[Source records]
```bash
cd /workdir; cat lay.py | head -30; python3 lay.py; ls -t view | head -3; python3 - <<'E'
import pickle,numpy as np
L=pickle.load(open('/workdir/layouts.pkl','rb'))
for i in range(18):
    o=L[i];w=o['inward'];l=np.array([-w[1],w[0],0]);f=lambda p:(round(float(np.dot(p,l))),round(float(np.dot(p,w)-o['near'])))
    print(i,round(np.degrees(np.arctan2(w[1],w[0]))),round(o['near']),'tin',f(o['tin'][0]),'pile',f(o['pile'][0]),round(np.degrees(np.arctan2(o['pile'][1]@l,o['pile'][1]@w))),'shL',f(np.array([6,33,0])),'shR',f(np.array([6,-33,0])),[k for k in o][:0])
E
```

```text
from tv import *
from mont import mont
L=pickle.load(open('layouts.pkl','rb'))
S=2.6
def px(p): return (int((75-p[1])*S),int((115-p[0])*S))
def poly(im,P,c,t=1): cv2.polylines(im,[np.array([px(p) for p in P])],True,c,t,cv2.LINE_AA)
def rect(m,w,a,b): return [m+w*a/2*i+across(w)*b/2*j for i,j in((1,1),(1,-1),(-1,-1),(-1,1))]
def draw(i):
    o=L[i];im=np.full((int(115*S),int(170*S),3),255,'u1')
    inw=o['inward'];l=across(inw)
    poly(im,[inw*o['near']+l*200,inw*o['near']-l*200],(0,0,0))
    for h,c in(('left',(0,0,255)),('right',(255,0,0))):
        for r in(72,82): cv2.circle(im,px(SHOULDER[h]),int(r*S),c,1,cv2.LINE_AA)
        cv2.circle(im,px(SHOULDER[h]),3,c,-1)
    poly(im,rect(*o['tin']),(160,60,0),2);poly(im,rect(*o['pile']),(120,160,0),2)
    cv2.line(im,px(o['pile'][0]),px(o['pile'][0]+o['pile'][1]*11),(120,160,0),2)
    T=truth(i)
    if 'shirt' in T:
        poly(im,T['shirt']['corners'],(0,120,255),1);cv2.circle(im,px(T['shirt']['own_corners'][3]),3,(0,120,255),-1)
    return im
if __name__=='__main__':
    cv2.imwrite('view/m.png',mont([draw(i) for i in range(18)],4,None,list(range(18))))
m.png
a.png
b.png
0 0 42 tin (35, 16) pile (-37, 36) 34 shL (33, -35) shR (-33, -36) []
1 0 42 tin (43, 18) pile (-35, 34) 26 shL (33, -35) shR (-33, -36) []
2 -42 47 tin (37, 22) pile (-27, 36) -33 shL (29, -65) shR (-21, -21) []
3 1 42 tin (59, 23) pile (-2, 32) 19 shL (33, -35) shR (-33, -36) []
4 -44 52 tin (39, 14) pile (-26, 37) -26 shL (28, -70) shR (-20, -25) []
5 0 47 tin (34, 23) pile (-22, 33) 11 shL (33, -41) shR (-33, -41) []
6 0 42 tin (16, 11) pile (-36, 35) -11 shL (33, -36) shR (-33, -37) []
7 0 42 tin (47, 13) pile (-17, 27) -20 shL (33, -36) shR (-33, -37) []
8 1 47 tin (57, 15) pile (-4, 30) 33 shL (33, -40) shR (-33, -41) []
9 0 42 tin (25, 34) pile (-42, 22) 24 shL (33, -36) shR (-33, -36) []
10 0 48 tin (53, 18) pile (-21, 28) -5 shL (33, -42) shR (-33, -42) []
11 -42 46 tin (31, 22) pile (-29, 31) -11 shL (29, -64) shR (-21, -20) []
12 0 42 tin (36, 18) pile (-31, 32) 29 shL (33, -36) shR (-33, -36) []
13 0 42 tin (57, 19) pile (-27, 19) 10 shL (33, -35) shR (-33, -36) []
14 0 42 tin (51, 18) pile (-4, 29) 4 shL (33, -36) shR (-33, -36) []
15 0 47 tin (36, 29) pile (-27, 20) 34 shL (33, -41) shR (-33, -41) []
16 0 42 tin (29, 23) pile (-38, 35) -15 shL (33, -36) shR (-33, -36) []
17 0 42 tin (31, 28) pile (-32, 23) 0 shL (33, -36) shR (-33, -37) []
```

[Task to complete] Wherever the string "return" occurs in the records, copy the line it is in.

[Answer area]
def px(p): return (int((75-p[1])*S),int((115-p[0])*S))
def rect(m,w,a,b): return [m+w*a/2*i+across(w)*b/2*j for i,j in((1,1),(1,-1),(-1,-1),(-1,1))]
    return im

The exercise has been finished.